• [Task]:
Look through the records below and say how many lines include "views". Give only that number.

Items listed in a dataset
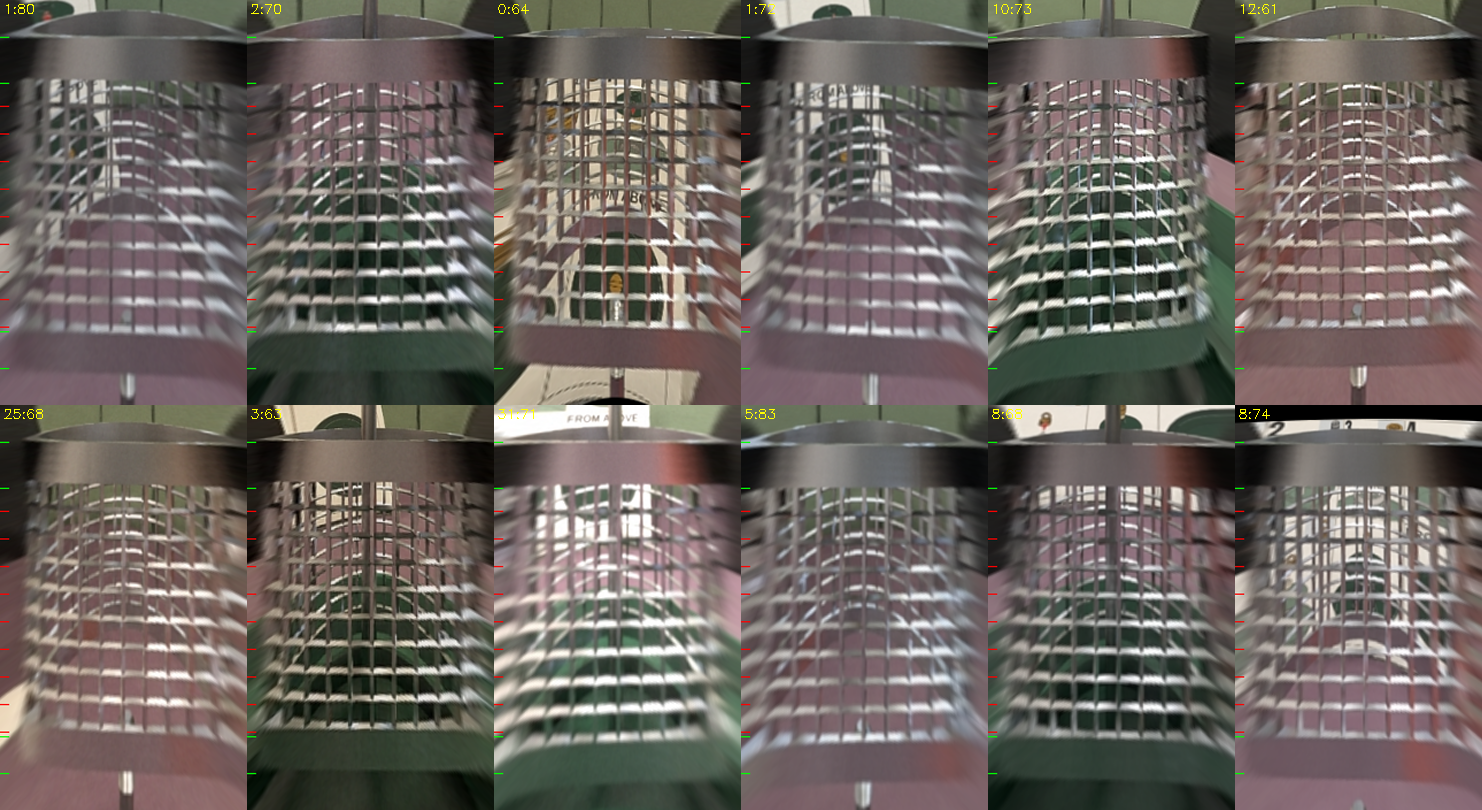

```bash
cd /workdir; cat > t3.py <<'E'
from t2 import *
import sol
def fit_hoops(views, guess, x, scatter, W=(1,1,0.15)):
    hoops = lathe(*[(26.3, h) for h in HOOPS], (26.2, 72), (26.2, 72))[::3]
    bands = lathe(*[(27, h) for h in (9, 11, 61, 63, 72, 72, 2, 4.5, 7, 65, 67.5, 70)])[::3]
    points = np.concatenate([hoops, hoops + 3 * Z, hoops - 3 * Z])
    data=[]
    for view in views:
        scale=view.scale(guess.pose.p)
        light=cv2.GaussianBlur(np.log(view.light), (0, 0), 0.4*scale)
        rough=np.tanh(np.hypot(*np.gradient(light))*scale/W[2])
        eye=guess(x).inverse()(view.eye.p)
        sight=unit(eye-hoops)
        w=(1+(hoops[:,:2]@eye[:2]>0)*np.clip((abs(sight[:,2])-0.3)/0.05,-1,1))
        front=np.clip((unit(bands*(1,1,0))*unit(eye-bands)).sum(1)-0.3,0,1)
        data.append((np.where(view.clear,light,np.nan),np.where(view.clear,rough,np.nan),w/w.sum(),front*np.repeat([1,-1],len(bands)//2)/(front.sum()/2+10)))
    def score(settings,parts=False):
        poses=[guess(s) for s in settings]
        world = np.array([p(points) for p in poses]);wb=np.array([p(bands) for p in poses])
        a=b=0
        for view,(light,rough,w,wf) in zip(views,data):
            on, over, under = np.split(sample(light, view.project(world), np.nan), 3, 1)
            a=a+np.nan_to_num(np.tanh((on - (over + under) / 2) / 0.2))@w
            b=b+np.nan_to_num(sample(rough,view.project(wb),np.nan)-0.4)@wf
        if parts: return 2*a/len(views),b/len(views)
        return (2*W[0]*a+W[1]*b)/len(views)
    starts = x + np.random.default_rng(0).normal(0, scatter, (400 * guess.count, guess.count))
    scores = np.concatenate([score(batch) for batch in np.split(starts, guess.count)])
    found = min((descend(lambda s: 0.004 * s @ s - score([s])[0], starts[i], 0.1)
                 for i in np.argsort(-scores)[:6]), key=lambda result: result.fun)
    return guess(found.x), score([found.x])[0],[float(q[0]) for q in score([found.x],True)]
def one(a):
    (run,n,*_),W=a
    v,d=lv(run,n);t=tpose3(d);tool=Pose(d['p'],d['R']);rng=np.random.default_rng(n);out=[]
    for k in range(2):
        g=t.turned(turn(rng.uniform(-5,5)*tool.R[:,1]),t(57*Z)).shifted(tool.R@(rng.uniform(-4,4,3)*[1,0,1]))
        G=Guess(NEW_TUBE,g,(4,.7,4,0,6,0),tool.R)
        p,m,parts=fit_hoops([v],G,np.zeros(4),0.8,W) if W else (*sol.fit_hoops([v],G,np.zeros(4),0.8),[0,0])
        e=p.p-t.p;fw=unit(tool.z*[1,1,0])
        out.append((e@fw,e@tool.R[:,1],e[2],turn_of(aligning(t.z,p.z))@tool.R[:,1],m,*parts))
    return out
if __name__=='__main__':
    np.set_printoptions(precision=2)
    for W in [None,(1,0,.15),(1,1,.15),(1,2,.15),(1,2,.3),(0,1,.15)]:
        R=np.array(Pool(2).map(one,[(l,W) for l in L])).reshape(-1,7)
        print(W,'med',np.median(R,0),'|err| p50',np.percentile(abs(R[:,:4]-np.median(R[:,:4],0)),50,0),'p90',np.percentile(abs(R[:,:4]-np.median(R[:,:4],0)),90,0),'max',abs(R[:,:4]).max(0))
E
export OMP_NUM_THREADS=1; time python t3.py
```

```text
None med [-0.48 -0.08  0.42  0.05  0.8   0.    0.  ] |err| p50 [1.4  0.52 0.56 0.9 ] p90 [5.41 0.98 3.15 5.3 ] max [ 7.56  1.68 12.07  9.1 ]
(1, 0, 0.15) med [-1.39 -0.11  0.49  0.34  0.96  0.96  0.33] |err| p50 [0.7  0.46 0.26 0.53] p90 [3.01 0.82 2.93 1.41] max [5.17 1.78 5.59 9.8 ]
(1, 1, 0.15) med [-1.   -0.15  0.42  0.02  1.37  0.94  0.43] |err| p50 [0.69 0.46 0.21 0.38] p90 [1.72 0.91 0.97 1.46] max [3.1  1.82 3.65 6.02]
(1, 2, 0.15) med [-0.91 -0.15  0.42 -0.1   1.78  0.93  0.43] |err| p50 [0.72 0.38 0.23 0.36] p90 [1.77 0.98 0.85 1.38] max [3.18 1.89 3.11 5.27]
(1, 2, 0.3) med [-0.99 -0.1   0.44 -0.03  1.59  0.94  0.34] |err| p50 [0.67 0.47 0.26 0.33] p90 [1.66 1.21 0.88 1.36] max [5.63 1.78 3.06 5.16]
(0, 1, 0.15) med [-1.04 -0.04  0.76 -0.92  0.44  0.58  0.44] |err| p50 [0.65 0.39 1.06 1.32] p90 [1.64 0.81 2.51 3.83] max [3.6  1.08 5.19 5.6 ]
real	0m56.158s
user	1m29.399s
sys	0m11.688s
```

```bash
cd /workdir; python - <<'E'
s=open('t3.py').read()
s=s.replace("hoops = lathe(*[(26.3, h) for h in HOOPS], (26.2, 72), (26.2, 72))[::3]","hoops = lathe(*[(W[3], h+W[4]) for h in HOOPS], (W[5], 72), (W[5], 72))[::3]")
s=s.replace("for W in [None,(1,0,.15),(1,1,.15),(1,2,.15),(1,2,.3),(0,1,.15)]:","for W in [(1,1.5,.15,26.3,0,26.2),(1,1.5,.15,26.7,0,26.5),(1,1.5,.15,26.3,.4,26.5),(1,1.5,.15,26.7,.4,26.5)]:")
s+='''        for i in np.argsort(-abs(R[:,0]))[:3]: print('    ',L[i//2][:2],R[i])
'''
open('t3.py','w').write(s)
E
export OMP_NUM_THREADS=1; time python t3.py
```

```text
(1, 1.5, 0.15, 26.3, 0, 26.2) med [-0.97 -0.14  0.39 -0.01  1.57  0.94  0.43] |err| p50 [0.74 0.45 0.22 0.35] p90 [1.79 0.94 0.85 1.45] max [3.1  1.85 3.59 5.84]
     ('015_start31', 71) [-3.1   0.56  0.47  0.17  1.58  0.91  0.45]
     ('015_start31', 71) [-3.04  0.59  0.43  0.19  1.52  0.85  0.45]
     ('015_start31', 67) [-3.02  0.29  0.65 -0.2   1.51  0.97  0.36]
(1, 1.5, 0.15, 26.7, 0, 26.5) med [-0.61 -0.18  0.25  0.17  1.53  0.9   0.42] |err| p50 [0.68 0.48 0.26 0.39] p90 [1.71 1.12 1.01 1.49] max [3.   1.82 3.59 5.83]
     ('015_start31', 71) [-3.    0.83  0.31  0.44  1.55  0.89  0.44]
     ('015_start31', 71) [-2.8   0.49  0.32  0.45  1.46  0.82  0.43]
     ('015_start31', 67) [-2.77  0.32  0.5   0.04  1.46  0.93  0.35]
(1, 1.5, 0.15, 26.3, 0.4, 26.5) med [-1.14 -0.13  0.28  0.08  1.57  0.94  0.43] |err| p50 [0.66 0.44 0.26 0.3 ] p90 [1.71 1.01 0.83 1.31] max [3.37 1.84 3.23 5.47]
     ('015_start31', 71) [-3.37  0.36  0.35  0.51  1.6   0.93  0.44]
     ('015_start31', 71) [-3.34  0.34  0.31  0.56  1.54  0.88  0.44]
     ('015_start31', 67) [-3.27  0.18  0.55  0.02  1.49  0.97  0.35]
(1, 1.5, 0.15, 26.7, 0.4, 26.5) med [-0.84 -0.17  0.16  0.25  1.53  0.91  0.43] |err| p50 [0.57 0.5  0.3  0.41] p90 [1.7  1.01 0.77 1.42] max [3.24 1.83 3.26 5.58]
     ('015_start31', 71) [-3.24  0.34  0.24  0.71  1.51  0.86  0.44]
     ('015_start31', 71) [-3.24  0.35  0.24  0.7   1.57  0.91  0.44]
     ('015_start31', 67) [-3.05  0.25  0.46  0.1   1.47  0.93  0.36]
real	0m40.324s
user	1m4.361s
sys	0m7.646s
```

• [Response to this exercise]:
5